The Artist’s Way, Week Five: Recovering a Sense of Possibility

This is my series on The Artist’s Way, a workbook focused on creative recovery.  Check out my posts on Week 1, Week 2, Week 3, and Week 4 if you haven’t already. This week examines the cost of remaining stuck and settling for a life you do not want.

Limits

Cameron starts this chapter by explaining that many of us set limits on God’s generosity and what we can accomplish. We often shrug off and talk ourselves out of pursuing these grand ideas that come to us out of fear or unbelief.

We decide how powerful God is for us. We unconsciously set a limit on how much God can give us or help us. We are stingy with ourselves. And if we receive a gift beyond our imagining, we often send it back.
— Julia Cameron

The idea here is not that we wish for something to happen, wave a magic wand of sorts, and God will deliver anything we desire. It is a slow, gradual process of clearing away negative beliefs, defining your vision, and learning to accept small pieces of that vision until, one day, you’re living in the middle of it. Cameron so eloquently writes that we must “pray to catch the bus, then run as fast as you can.”

We must first accept that we are allowed on the bus, that God’s abundance is unlimited and everyone has equal access to this universal supply. To run as fast as you can, you must clear away the inner barriers that are keeping you from achieving these goals and act on concrete steps to achieve them, believing the whole time that the vision will come to fruition.

So, ask yourself: what dream are you discounting as impossible given your resources, and what payoff are you getting for remaining stuck?

By holding lightly to an attitude of gentle exploration, we can begin to lean into creative expansion. By replacing “No way!” with “Maybe,” we can open the door to mystery and to magic.
— Julia Cameron

The Virtue Trap

Cameron details a way in which many creatives defer the endeavors that will bring them joy and expansion to satisfy the wants of loved ones. She calls this out as self-sabotage or martyrdom.
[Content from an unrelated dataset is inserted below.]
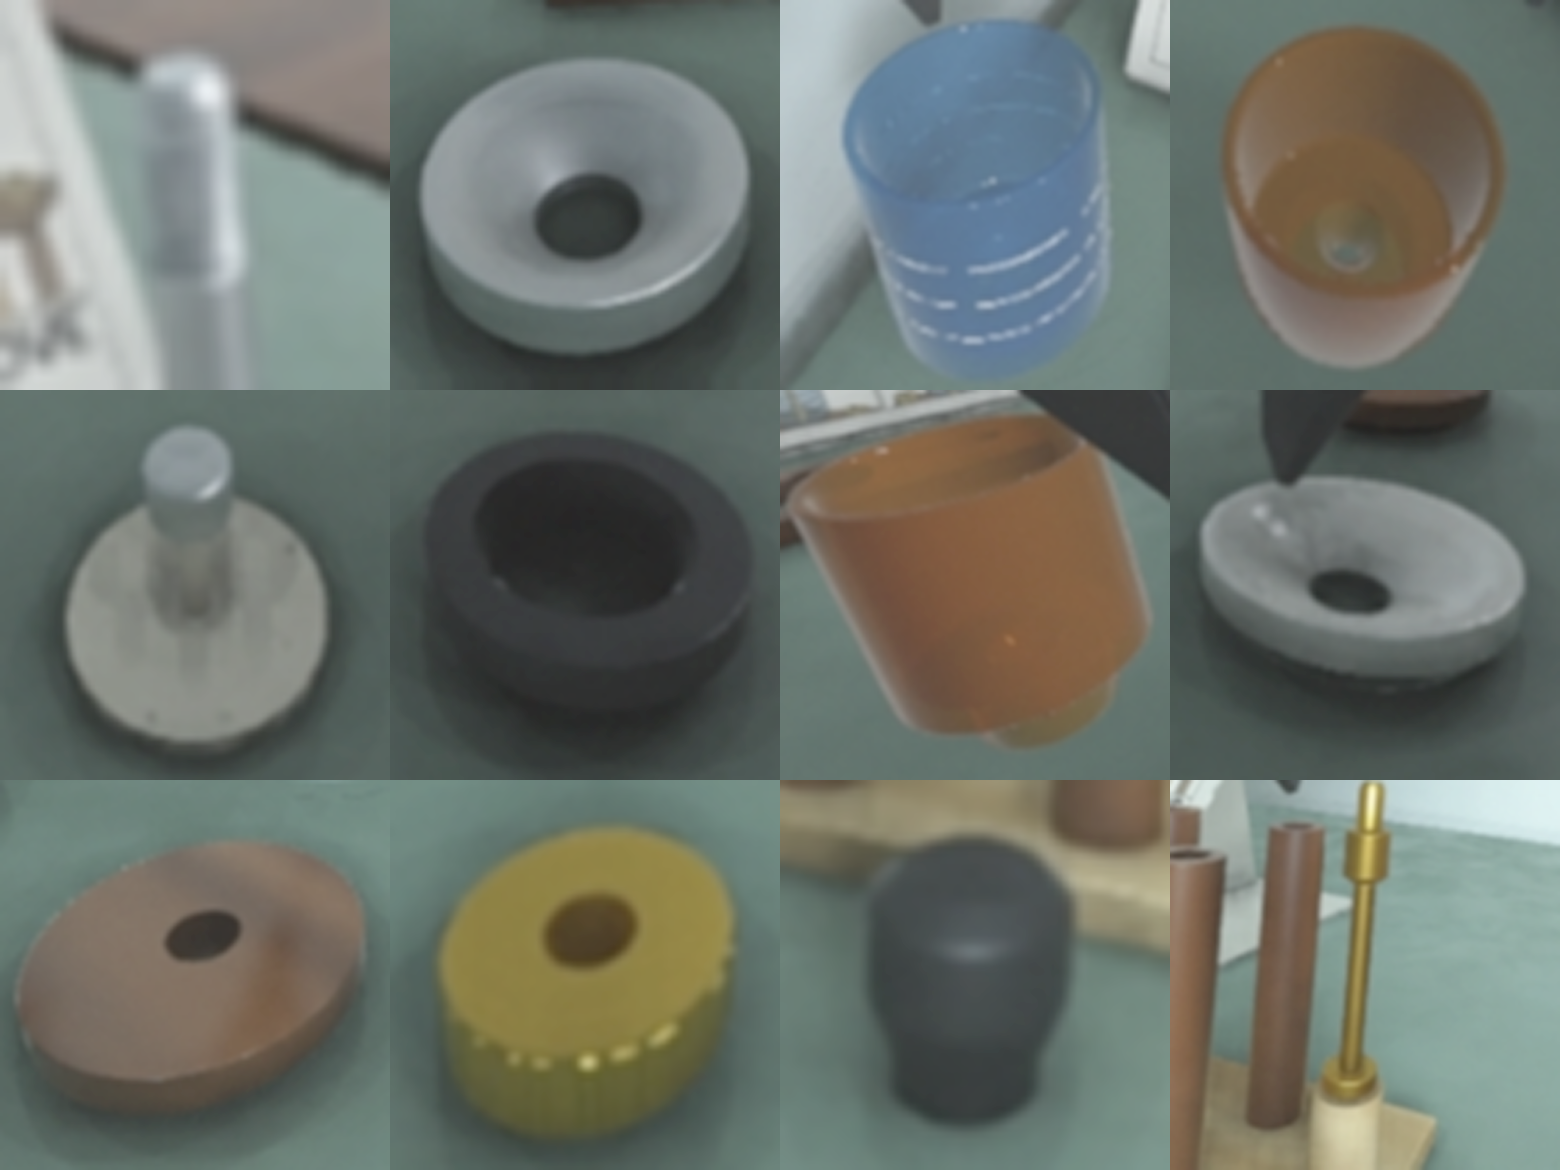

Afraid to appear selfish, we lose ourselves.

I relate a lot to this sentiment; I spent my adolescence in the church and my early 20s in the missions field, volunteering with evangelical Christian organizations. It was ingrained into me that the purpose of my life was to serve others. The hierarchy of who you are to care about and submit to is first, God, second, others, and lastly, yourself. I have been working in the non-profit sector for over a decade and have made my entire livelihood one of helping others while ignoring my own needs - for sleep, for a fair wage, and for making time for things that bring me joy. After a while, this unrelenting service to others becomes self-destructive.
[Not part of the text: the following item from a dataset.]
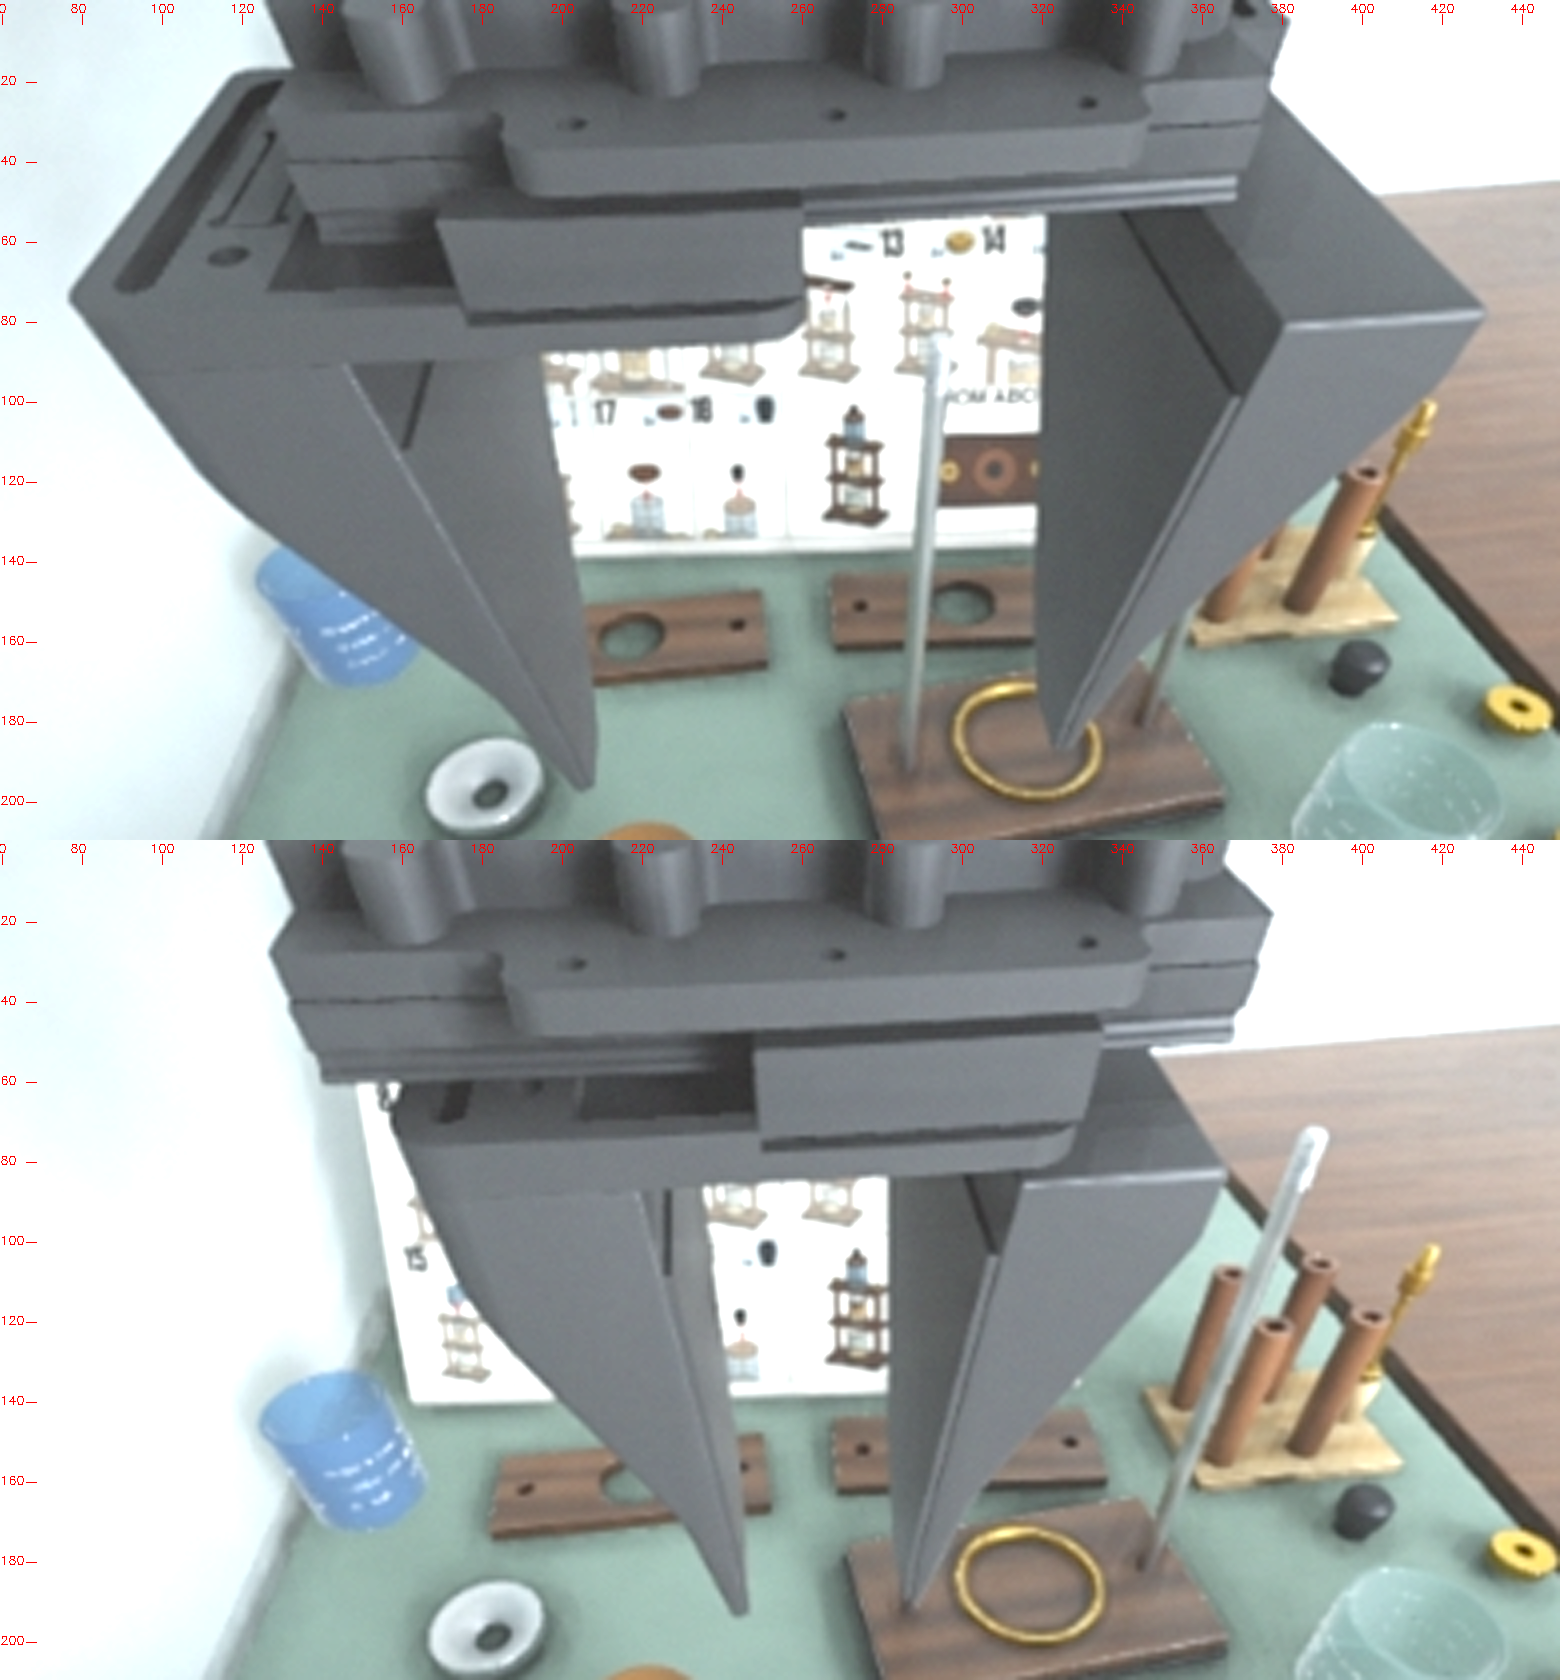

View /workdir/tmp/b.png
An exercise Cameron suggests to get back to knowing your true self is to make a list of forbidden joys. What would you try if it weren’t considered too crazy, or too selfish? List ten things you would love to do but are not allowed to do. Here is mine:

  1. Pose nude for a live-art drawing class.
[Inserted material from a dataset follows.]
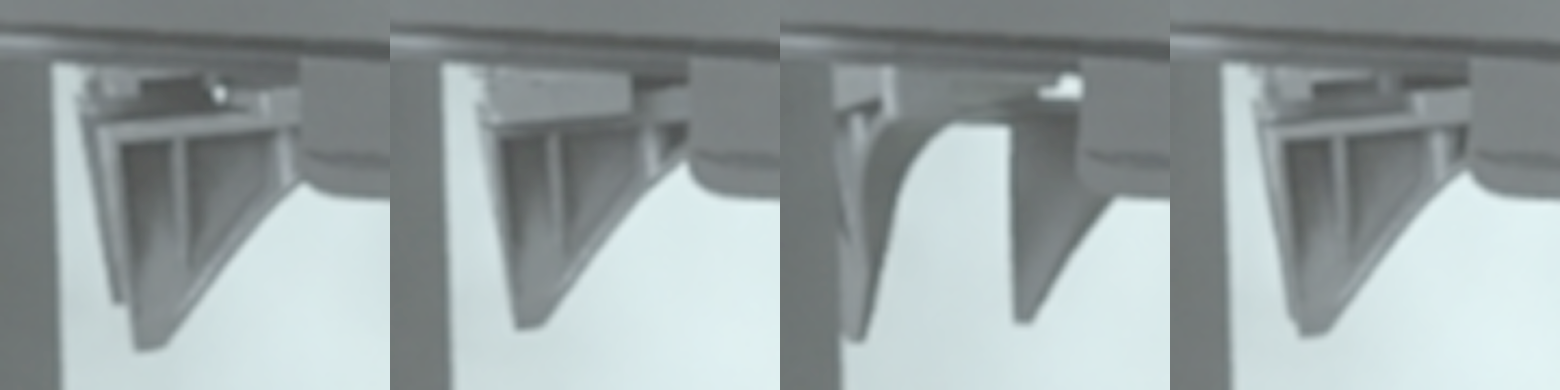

  2. Spend a month at a cabin by the ocean to finally write the book that is trapped in my head.

  3. Buy a one-way plane ticket back to Brazil and visit all my friends I am dying to see again.

  4. Learn to roller skate.

  5. Start a YouTube channel.

  6. Do yoga teacher training in Rishikesh, India, and then take a train down to Kerala to swim in the Indian Ocean and lay under coconut trees.

  7. Drive down to Mexico in my Safari van.

  8. Carry my camera with me wherever I go.

  9. Learn pole dancing.

  10. Learn to drive a motorcycle.

Tasks

At the end of every chapter, Cameron lists several ways we can take action on this week’s lesson, we are meant to choose a couple that speak to us and complete them throughout the week. 

A lot of tasks this week revolved around collecting images. This goes along amazingly with my love of scrolling through Pinterest and creating dream boards. Here are some of the tasks I’ve chosen:

  1. If I had either faith or money I would try … List five desires. For the next week, be alert for images of these desires. When you spot them, clip them, buy them, photograph them, draw them, collect them somehow. With these images, begin a file of dreams that speak to you. Add to it continually for the duration of the course.

  2. If I were twenty and had money … List five adventures. Again, add images of these to your visual image file.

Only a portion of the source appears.